I violini, il cello, la tastiera del vicino di casa di Martin: queste tre situazioni avrebbero sconvolto per sempre i primi pianti di queste tenere e fragili discese di pioggia. Pieni di dubbi, con la malsana convinzione che il mercato li avrebbe respinti, i ragazzi londinesi non cercarono di promuovere l’album più di tanto, vista l’armata britannica che era scesa in campo: troppi i dischi, le storie, le mode, la confusione da dover affrontare per avere la certezza di una anche misera attenzione.
Olympian è un trattato di economia domestica della riflessione, di emisferi in contatto, un calvario educato, con il presente che è indice di tensione e il passato che non riesce a svanire: nessuna fuga possibile, per far così divenire la penna stilografica di Martin in grado di far scendere, liofilizzate per la maggior parte dei testi, storie dove il capriccio di un desiderio non poteva che durare per pochi minuti. Si spiega così la rabbia del vecchio scriba davanti alla stupidità di chi ha sempre paragonato questa band a una di Manchester: non ci vuole poi molto per sentire che ciò che suona all’interno del disco è Londra, solo Londra, il Nord non riesce proprio a entrare. Prendete i ritmi delle chitarre acustiche ed elettriche di Mason: i Jam sono lì. Sorridono, applaudono e possono stare muti: i nipotini hanno la loro forza, la scorza e la volontà per divenire qualcuno senza somigliare a nessuno.

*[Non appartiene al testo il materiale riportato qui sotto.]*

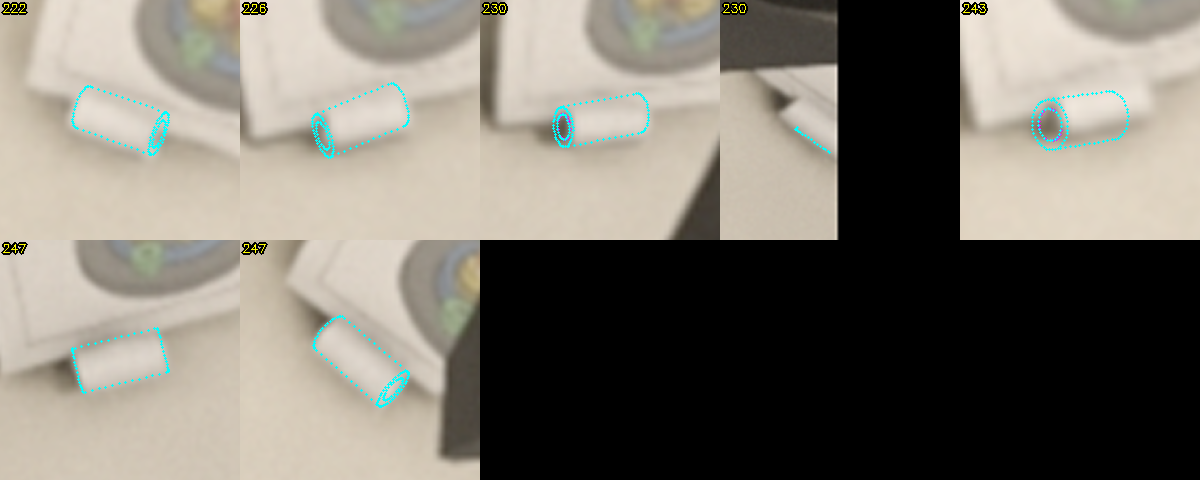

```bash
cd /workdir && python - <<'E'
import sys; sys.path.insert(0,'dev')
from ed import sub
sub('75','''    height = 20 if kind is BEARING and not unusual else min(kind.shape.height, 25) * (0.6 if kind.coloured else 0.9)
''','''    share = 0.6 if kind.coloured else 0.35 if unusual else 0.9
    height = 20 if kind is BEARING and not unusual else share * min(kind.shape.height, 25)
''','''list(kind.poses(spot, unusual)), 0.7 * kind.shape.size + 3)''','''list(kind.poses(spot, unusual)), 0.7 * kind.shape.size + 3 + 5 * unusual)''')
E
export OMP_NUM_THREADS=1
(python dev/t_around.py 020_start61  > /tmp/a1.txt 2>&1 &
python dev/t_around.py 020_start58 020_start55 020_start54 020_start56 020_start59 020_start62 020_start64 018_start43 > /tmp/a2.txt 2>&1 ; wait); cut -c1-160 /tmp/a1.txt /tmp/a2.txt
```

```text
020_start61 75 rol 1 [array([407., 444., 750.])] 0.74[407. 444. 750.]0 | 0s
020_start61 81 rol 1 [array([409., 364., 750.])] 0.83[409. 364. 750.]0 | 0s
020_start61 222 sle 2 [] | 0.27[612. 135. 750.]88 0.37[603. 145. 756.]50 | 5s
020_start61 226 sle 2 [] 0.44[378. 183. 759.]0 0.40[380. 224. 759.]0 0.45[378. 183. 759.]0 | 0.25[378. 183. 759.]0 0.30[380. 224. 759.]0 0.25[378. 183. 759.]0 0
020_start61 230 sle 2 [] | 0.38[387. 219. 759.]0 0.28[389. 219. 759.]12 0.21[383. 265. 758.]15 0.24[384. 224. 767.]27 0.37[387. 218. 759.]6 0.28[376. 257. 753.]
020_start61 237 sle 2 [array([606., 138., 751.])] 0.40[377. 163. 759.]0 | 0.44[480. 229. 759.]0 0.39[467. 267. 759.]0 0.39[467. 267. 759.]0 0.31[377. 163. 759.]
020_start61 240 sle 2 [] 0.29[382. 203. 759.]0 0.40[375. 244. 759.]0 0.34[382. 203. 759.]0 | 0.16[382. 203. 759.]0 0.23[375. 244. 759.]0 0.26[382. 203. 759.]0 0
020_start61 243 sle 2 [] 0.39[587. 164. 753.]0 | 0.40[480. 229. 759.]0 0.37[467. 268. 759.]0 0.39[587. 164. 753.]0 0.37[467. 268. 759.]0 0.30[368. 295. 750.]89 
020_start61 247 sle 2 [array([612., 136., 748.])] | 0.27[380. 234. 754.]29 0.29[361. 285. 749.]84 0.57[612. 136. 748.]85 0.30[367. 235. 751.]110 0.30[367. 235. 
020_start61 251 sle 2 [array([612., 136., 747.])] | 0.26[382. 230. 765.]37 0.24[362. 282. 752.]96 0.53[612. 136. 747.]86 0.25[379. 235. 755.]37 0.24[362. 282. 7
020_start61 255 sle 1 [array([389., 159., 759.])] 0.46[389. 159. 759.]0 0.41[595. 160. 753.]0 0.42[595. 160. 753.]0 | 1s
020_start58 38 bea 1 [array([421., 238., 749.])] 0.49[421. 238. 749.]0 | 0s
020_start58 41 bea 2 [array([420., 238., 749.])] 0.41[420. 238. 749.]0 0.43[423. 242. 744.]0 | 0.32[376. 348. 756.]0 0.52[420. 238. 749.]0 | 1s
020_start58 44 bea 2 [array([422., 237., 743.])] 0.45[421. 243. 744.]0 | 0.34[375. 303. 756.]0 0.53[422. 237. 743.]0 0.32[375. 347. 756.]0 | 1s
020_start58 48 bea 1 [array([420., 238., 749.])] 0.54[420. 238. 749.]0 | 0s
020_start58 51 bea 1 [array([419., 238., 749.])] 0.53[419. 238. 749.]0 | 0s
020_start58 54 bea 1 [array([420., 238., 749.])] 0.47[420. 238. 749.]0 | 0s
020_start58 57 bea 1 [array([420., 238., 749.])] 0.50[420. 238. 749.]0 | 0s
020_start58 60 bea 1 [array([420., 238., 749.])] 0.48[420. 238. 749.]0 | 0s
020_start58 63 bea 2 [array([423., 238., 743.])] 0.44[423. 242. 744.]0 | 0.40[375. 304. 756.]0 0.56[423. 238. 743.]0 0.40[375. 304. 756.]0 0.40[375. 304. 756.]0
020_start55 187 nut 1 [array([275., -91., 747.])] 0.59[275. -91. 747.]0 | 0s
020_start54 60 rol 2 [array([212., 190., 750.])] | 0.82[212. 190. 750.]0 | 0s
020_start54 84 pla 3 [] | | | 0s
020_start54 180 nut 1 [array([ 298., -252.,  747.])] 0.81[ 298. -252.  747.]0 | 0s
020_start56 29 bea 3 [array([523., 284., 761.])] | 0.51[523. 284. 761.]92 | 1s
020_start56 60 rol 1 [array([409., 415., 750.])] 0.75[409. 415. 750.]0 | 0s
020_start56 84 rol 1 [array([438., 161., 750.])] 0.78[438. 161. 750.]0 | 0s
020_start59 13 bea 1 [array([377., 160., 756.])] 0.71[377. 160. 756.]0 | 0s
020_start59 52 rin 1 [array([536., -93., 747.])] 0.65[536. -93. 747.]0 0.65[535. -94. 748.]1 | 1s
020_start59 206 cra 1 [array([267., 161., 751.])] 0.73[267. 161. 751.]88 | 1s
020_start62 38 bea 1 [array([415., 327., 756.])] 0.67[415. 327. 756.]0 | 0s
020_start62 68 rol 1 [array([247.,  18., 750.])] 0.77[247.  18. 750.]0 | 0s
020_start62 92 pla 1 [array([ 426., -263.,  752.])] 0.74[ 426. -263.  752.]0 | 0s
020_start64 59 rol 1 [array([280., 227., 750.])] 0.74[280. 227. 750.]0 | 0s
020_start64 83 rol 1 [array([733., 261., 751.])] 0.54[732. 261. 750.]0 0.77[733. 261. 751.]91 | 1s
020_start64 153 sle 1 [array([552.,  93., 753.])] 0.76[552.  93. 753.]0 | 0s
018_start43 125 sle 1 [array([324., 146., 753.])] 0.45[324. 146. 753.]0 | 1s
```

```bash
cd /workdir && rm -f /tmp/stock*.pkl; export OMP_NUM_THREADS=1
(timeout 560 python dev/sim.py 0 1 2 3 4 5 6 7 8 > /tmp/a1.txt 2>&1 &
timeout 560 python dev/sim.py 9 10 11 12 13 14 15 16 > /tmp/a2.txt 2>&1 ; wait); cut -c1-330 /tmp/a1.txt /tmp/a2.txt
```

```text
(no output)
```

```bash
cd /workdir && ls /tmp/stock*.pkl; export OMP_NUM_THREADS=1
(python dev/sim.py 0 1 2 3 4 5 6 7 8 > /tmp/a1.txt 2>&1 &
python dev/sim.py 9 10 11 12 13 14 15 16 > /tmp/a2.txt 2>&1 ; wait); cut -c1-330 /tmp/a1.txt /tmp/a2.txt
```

Non vi basta? Ascoltate Matt James: sembra pure lui scrivere le parole, giocare con Martin per far cantare le sue bacchette, anticipare l’ugola col fumo dentro di questo cantante potente, che sfiora le emozioni prendendole a ceffoni sorseggiando del buon Brandy.
Già, l’alcol: le canzoni fanno l’effetto di una ubriacatura in un giorno di nebbia, togliendo i punti di riferimento, spostando i punti cardinali a piacimento, per un insieme che dura meno di un’ora.
Il tempo, questo nemico della stupidità, amico della sensibilità, scombussola la scrittura di Martin: deve giostrarlo, deve batterlo, e cosa fa per raggiungere questo obiettivo? Lo seduce, gli dipinge, nei versi, tratti che lo rendono quasi sereno, con inganni straordinari, riusciti, facendolo cedere. Fu alla fine delle registrazioni di Olympian che Rossiter capì di avere il grande male dell’anima, e quello gli piegò le gambe, ancor prima di iniziare il tour…
Leggere i testi di questa testimonianza, unica, di una dolce ribellione, e di una già matura propensione al cedimento, fa nascere immediatamente la convinzione che questo fascio di tossine non l'avrebbe portato tanto lontano, e così avvenne. I temi, le vicende, le storie vissute dai personaggi di questo disco sono tutti con la voce debole o piena di raucedine, mai limpida: i loro giorni sono storti e contorti, e ogni inizio di giornata è uno schianto. I quattro trovano il sistema di sembrare distanti dall’attualità: non sono attaccati morbosamente agli anni Settanta come i Suede, non sono così dinamici come i Blur, non sono così stupidi come gli Oasis, o frivoli come gli Elastica, bensì più inclini a mediare come i Mancuniani Mansun, dentro territori leggeri dove i riferimenti non lasciano troppo le orme.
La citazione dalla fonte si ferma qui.